Бог, Рим, народ в средневековой Европе - страница 24
В случае с «Марком-Квирином-Константином» в распоряжении современного историка есть различные источники, создававшиеся на протяжении тысячелетия, которые позволяют «скорректировать» Григория, хотя в других случаях тот, напротив, подкупает критичностью к своим информантам.

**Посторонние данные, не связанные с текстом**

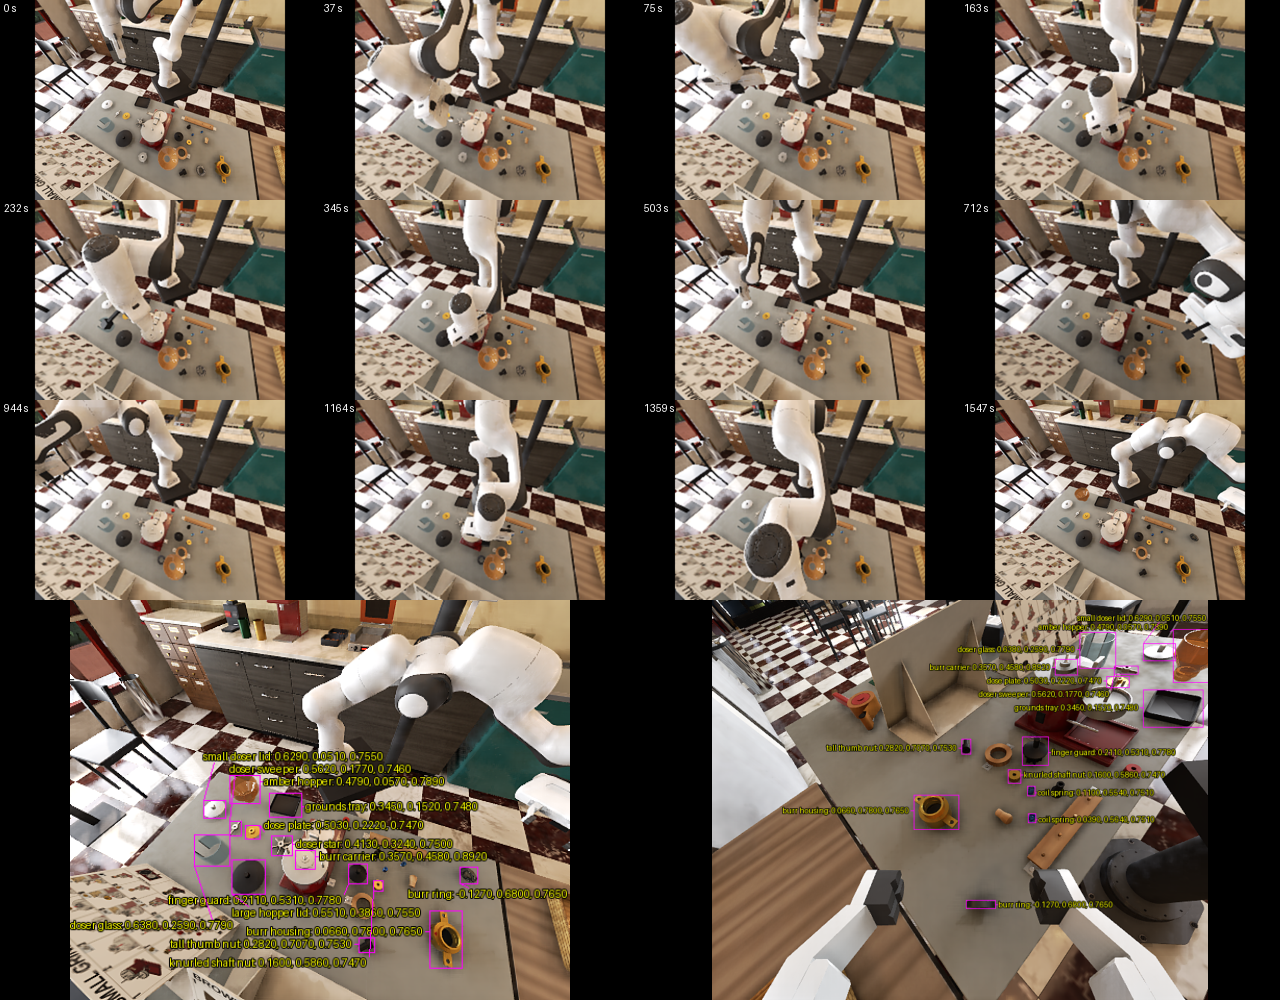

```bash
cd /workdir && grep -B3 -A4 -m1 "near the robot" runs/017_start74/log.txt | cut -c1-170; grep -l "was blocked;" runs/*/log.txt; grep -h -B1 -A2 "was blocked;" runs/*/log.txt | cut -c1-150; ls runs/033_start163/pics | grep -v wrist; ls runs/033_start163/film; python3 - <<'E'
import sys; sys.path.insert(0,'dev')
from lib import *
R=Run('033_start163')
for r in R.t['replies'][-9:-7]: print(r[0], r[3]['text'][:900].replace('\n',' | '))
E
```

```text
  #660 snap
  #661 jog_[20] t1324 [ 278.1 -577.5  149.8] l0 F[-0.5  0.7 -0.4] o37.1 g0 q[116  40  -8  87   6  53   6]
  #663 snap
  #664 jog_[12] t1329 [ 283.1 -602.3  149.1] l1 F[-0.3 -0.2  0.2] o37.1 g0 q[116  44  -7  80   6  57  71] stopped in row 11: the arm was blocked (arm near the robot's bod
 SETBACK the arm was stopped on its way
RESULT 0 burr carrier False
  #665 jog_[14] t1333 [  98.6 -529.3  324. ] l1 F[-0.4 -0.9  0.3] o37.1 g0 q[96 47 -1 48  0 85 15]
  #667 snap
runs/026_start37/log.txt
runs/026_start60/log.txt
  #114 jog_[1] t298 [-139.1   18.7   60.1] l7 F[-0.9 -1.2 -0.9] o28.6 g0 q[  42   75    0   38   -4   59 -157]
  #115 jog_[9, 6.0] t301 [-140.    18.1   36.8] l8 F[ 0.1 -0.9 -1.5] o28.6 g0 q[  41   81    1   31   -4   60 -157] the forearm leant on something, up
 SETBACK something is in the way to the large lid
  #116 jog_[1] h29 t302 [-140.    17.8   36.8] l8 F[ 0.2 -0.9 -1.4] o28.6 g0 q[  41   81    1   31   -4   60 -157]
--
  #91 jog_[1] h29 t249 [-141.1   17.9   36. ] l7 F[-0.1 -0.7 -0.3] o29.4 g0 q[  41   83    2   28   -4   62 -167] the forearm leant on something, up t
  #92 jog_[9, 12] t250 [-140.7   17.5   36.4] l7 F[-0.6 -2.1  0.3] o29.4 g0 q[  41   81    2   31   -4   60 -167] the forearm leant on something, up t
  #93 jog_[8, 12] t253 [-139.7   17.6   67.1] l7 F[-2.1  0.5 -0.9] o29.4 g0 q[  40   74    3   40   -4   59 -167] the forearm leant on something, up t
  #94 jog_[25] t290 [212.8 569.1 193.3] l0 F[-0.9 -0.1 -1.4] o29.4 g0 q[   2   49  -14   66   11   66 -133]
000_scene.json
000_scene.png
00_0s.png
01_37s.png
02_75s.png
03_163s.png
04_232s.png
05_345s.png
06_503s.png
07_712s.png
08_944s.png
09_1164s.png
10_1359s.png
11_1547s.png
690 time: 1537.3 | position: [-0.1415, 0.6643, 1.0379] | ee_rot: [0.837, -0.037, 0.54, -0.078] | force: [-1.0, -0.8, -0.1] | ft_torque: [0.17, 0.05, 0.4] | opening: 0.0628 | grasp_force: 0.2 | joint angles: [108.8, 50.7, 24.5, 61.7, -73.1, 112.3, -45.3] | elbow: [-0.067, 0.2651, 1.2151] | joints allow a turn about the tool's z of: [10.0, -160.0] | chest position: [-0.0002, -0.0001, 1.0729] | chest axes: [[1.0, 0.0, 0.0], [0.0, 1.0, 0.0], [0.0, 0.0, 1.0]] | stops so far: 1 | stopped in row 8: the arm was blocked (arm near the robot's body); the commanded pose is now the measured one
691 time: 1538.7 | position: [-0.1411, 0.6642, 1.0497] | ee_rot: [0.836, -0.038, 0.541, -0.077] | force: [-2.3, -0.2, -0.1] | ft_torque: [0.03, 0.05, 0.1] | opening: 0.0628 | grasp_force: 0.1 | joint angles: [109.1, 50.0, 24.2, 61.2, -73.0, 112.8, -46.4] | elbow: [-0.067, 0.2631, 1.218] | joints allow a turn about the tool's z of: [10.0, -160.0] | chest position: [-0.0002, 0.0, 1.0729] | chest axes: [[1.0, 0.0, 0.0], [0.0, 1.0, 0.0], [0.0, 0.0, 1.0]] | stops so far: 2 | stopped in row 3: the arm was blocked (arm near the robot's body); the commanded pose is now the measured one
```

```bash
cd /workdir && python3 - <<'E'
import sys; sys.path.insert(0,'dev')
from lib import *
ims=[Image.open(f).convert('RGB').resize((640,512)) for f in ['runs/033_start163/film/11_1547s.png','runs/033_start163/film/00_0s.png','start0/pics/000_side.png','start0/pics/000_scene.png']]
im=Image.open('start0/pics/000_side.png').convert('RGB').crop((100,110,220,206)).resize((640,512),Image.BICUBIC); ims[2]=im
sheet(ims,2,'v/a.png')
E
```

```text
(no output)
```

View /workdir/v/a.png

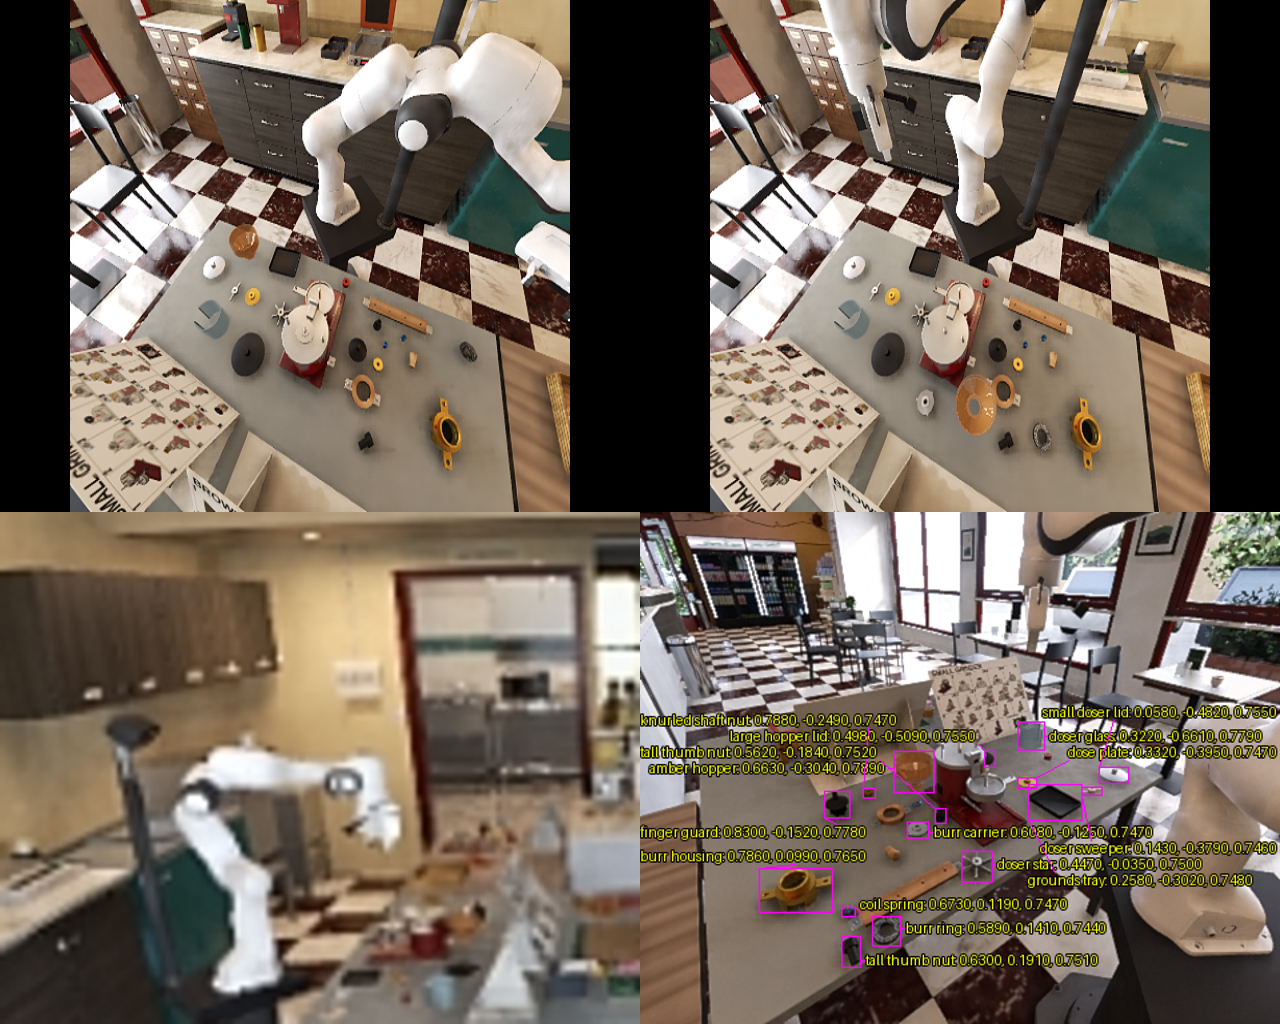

Подобные аберрации зрения, как и со Spinario, у Григория встречаются, но характерно, что им находится и письменное подтверждение, своеобразная «иконология». Его гуманизм, как верно отмечалось, ограничен, он антиисторичен в своей реконструкции древности, он не в состоянии прочесть надпись под Капитолийской волчицей[164], Аполлония Тианского мог превратить в Аполлона Бианейского не только переписчик, но и он сам.
Но не будем спешить снисходительно улыбаться и корректировать средневекового автора, вооружившись современной археологией и филологией: наши путеводители, не говоря уже о гидах, с такой же легкостью транслируют несуразицу о памятниках прошлого, опираясь на ни к чему не обязывающее «существует легенда, что…». То, что на самом деле является челкой, при взгляде снизу даже сегодня, если не вглядываться, можно принять за воробья — ошибка средневековых римлян визуально объяснима. Зато важно, что в специфическом хронотопе Григория статуи на глазах у читателя оживают, двигаются, следят за дневным движением солнца, реагируют на окружающих людей или магическим образом предупреждают об опасности родной город. Благодаря эффекту антиисторической временно́й вненаходимости Григорий выстраивает диалог с памятниками, превращается в современника описываемых им событий. И читателю уже не важно, правда перед ним или литературная фикция. Сама собой напрашивается параллель и со статуями, описанными Гильомом де Лоррисом в начале «Романа о Розе», и со столь же красноречивыми и активно действующими «статуями» дантовского «Чистилища», с рельефом, превращающимся в «рассказ, иссеченный в скале»:
Сокрушенная вдовица олицетворяет лишенный праведного судьи Рим, это он (точнее, она — Roma) хватает за удила коня Траяна. Очевидно, что сцена проникнута гибеллинским духом. Как и столетием ранее Магистр Григорий, Данте видит в древних рельефах, воображаемых, свою собственную sacra vetustas. Во второй половине XIII столетия в Ареццо ценители этрусских, греческих и римских древностей будут собираться и спорить о смысле изображений на саркофагах и амфорах, а энциклопедист и художник Ресторо д’Ареццо сохранит для нас замечательное письменное свидетельство этого ренессанса до Ренессанса[166].
Такова, как мне представляется, специфическая диалектика отношений между риторикой образов и риторикой текстов в XII–XIII столетиях, продолжающая традиции, заложенные в предшествующие века. Если же говорить об оптике зрителя 1200 г., четко различимый у Григория поворот состоит в новом отношении к языческой древности: она уже не нуждается в христианизации, но ценна сама по себе. Это изменение, хотя и нечасто фиксировалось письменными свидетельствами, в Италии, как кажется, прижилось и многое объясняет в искусстве еще не ренессансном, но уже сознательно идущем на диалог с классическим наследием, на то, что в итальянской историографии называется ricupero dell’antico, в английской — revival, в немецкой — Nachleben. Все эти термины, по большому счету, непереводимы, в том числе потому, что в нашей медиевистике соответствующие проблемы ставятся редко, поэтому лексика неустойчива.
Магистр Григорий. Рассказ о чудесах города Рима
Перевод с латыни Олега Воскобойникова и Натальи Тарасовой
Комментарий Олега Воскобойникова
doi:10.17323/978-5-7598-2111-3_69–87
Начинается пролог Магистра Григория о чудесах, некогда в Риме существовавших либо до сих пор существующих, следы которых или память о которых сохраняется по сей день[167].
Изложить на письме то, что, по моим сведениям, в Риме особенно достойно восхищения, меня побудила просьба моих друзей, особенно магистра Мартина, господина Фомы и многих других моих любезных знакомых. Я, однако, очень боюсь своим неуместным рассказом вмешиваться в ваши священные занятия, испортить сладость от чтения Священного Писания, стыдно мне грубым слогом оскорбить слух, привычный к речам величайших ученых: кто же угощает сухим и грубым ужином гурманов? Поэтому я медлил с выполнением обещания и за труд принялся нехотя, ведь, как подумаю, сколь на самом деле груб мой стиль, частенько, уже взяв было перо, я мысленно отказывался от задуманного. Но в конце концов голос друзей победил во мне застенчивость, и вот, чтобы не препятствовать правде, которую я обещал рассказать, грубой и неопытной рукой я взялся за калам и, как мог, написал обещанный труд.